The Happy Harry’s shop in Hamden is nestled between a Dunkin Donuts and the diner Barbara’s Restaurant.
“They don’t only come for the alcohol from Paramount,” Patel said.
Patel said he thought he was cooperating with the neighborhood by constantly contacting the police department when problems arose.
“Everything is coming on me, but this corner is busy because of all the businesses,” Patel said.
He said he has to deal with nearby businesses dumping their trash by his dumpster and other businesses’ customers using his parking lot.
“People park here because I’m the only one with parking. They all go to all the businesses, then come back and make it look like they only come here for me,” Patel said. “We can’t always be outside, because we have to be inside working.”
He said he is currently working to get a buzzer for the shop’s entrance and a parking lot chain to close off the parking lot when necessary.
While at the shop Monday, Patel and an employee said they had to make dozens of calls to the shop’s distributors to try and send back the $70,000 worth of June inventory .
“I don’t know how I can pay the delivery if I cannot open the store,” he said.
Years ago, Patel said, the corner had more walking police patrols, and that helped deter problems.
Neighbors: "We're Not Giving It Back"
Meanwhile Horton and Allen McCollum, director of Whalley Avenue Special Services District (WASSD), praised the commission’s decision. Horton said it will “bring peace and quality of life back to the corner.”
Horton said after seven years of trying to work with Patel to improve Paramount’s presence in the neighborhood, she struggles to believe things can ever change.
She said even after the April hearing, she witnessed nine intoxicated people laid out outside the store.
One question that remains unanswered by the commission and neighbors is whether the closure of Paramount will help address the broader concern of alcohol use disorders in the neighborhood.
Hortone described Paramount as “the main driver of all the issues on that corner.” Since its closure, the corner has been quiet and peaceful, she said.
She said other active areas like the New York Style Deli and Island Spice, just across the way from Paramount, continue to make efforts to clean up their properties and deter loitering when notified.
“When the community offered suggestions to improve and bring order and peace to Paramount, we were ignored,” she said.
“You cannot just come into a neighborhood and get whatever you can in terms of money and city resources, just go home at the end of the day, and just leave us to clean it up,” she said.
McCollum said the closure of Paramount is “going to be a great transition for the district.”
He said Whalley Avenue has too many liquor stores, which creates a bad environment.
McCollum owns the property next door to Paramount that houses Island Spice at 459 Winthrop Ave. and the Deli at 351 Whalley Ave.
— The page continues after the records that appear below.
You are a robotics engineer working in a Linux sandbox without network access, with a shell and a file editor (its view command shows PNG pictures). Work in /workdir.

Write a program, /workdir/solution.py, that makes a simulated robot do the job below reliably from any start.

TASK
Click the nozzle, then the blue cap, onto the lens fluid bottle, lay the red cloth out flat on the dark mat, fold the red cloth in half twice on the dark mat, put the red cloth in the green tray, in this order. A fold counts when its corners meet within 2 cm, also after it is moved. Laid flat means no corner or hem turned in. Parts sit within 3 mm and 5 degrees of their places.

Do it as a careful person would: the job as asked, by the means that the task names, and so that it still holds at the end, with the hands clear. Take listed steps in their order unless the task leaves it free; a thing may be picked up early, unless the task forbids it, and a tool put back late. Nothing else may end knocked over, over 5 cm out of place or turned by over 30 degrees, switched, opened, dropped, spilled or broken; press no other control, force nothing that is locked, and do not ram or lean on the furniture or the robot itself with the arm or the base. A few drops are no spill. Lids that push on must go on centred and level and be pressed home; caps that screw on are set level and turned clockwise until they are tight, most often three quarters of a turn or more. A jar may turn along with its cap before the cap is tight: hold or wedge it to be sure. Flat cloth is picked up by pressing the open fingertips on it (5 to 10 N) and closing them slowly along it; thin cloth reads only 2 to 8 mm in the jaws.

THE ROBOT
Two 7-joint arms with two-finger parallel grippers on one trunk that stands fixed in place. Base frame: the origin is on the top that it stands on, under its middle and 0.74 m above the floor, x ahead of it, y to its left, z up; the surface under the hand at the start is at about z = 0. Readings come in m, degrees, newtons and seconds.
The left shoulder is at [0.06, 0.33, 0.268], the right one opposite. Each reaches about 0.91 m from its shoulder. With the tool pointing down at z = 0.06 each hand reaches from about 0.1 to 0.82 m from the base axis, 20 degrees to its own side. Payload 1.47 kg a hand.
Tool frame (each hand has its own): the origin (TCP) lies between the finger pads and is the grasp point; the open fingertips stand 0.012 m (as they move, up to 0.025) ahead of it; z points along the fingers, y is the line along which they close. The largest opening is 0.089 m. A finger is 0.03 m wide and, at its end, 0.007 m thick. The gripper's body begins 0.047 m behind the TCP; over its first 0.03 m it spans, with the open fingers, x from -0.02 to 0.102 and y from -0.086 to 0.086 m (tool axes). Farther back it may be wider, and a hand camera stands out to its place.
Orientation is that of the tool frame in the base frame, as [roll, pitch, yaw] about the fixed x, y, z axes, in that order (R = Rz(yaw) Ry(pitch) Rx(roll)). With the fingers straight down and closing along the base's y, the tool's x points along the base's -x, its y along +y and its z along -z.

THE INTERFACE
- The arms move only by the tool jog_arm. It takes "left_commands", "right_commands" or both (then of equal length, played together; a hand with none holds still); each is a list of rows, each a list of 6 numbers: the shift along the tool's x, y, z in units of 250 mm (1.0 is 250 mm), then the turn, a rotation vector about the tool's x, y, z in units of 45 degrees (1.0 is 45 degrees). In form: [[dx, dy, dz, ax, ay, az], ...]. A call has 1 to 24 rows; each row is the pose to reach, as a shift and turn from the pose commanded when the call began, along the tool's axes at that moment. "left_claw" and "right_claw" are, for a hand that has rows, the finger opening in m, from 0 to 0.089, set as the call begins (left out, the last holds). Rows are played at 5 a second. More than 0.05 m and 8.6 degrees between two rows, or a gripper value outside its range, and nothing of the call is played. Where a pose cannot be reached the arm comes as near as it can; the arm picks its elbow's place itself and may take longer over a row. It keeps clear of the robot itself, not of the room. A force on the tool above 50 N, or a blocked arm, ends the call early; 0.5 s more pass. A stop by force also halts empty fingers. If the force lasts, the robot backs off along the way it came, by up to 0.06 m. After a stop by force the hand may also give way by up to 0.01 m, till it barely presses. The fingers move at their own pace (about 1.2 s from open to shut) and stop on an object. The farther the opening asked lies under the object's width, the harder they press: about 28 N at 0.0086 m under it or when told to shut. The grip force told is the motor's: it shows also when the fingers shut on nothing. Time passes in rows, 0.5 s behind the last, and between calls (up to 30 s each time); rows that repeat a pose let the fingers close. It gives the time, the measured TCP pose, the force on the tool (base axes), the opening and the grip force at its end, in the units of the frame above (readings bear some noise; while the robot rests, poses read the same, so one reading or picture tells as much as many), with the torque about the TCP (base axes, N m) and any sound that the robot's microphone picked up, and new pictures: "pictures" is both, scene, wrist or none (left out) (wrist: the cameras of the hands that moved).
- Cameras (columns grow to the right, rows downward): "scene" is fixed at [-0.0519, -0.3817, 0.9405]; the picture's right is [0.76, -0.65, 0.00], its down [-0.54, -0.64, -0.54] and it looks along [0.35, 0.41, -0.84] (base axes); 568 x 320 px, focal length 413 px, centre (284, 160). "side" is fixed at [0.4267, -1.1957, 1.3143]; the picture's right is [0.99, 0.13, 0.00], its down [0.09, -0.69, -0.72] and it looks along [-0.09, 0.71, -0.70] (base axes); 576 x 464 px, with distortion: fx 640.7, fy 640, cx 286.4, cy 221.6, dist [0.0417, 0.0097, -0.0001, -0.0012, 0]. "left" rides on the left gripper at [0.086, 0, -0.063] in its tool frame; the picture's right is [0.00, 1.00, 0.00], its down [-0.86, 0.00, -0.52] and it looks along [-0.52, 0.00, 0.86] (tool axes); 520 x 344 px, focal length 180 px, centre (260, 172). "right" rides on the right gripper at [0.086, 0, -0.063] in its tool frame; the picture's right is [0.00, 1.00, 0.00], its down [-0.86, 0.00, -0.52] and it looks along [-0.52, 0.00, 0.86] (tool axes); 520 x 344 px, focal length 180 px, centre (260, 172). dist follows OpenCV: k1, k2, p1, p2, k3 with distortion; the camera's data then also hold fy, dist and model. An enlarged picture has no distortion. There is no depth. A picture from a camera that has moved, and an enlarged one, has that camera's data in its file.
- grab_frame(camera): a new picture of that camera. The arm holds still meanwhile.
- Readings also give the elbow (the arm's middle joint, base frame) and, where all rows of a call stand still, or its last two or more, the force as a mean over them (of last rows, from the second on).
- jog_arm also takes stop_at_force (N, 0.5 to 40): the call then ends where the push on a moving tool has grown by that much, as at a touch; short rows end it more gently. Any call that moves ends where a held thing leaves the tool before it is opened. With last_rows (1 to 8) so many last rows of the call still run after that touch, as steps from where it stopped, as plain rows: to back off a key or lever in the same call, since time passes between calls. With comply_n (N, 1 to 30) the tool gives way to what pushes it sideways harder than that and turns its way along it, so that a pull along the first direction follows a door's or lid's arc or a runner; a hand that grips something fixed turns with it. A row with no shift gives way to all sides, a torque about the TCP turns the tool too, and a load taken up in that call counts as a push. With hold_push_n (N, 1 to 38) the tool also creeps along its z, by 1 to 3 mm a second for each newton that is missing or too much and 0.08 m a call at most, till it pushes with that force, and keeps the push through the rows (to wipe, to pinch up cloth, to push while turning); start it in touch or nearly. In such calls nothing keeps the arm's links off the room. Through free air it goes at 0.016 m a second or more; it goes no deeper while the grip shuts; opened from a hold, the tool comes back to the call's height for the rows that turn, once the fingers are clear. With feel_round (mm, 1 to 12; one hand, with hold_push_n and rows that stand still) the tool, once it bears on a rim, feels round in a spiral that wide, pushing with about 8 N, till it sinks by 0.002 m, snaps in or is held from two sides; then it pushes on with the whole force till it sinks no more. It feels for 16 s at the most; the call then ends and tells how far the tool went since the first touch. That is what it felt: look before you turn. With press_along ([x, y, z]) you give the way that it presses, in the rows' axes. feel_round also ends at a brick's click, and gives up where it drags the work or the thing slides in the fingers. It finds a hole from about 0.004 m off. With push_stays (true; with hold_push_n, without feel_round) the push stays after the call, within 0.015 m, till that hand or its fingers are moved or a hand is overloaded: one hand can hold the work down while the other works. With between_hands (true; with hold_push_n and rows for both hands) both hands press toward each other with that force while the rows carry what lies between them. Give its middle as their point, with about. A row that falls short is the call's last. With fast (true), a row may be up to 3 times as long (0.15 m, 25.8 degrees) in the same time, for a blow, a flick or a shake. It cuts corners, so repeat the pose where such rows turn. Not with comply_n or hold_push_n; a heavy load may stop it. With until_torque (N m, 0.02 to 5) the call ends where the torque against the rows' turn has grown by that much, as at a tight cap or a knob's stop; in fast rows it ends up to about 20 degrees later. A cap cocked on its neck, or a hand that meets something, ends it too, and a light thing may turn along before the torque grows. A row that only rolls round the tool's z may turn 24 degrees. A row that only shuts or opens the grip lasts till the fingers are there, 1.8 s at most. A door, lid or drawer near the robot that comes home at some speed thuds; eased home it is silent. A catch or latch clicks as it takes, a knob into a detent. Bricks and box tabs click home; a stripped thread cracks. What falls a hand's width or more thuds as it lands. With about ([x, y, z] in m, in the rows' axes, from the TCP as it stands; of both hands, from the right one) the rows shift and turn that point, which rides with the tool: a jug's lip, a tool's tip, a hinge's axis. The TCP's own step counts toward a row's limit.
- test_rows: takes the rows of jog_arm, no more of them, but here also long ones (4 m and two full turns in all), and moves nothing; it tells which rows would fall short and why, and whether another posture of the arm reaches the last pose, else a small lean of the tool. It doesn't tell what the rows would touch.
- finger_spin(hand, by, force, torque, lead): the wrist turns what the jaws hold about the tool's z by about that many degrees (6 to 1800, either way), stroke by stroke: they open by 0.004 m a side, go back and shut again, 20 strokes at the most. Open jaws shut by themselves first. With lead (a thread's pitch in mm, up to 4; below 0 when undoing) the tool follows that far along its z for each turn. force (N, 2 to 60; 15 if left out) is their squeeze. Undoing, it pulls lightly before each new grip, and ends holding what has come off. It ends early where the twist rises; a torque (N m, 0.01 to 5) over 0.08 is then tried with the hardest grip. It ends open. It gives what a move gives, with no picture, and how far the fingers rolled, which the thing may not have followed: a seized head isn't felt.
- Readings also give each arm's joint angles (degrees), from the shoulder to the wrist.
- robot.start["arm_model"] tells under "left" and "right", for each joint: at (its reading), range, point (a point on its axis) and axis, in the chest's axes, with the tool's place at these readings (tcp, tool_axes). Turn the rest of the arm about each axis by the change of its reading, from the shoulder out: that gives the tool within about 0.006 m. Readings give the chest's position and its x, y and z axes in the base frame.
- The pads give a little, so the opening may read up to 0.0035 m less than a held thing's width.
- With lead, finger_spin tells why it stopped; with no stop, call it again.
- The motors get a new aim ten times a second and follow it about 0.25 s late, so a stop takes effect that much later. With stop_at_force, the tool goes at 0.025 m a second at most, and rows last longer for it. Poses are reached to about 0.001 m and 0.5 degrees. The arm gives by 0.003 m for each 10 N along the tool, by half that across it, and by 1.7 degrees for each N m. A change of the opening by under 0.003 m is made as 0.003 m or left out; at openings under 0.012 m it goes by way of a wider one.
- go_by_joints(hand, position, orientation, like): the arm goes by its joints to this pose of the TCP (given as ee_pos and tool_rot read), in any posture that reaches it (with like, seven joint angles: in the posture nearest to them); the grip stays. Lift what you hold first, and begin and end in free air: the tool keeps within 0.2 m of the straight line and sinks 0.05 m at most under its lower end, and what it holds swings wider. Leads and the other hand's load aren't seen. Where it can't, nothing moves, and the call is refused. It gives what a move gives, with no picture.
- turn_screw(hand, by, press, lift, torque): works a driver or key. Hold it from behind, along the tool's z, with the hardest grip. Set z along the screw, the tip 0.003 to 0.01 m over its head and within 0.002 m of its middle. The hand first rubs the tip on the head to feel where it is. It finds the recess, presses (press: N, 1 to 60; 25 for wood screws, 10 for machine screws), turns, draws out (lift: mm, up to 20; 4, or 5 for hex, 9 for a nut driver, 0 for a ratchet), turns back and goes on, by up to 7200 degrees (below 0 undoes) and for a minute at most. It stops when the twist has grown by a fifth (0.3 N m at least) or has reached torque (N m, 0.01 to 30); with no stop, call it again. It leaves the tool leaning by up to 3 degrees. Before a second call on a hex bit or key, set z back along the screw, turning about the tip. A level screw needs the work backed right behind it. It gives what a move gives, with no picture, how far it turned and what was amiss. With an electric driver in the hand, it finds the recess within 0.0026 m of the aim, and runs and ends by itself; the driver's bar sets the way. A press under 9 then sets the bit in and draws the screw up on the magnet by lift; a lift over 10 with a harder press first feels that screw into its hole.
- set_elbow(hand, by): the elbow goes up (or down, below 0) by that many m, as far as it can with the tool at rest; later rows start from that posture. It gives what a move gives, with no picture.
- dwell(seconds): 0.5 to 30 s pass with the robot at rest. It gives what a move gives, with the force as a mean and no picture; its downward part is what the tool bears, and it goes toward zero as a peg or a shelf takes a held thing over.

He said he was getting complaints from his tenants on a daily basis about the corner’s loitering activity and public intoxication.
McCollum too has sat down with Patel on a number of occasions in the past to discuss how to improve the corner. “His actions didn’t follow with the conversations we had,” he said.
The closing of Paramount is only the start, McCollum said. He said he hopes to see another liquor store closed on Whalley to limit the easy access of alcohol to those suffering from alcohol abuse disorder. He said he has spoken with several neighborhood residents who agree.
“Closing Paramount is a start to revitalizing the district,” he said. “I’m wondering if it will be up for sale.”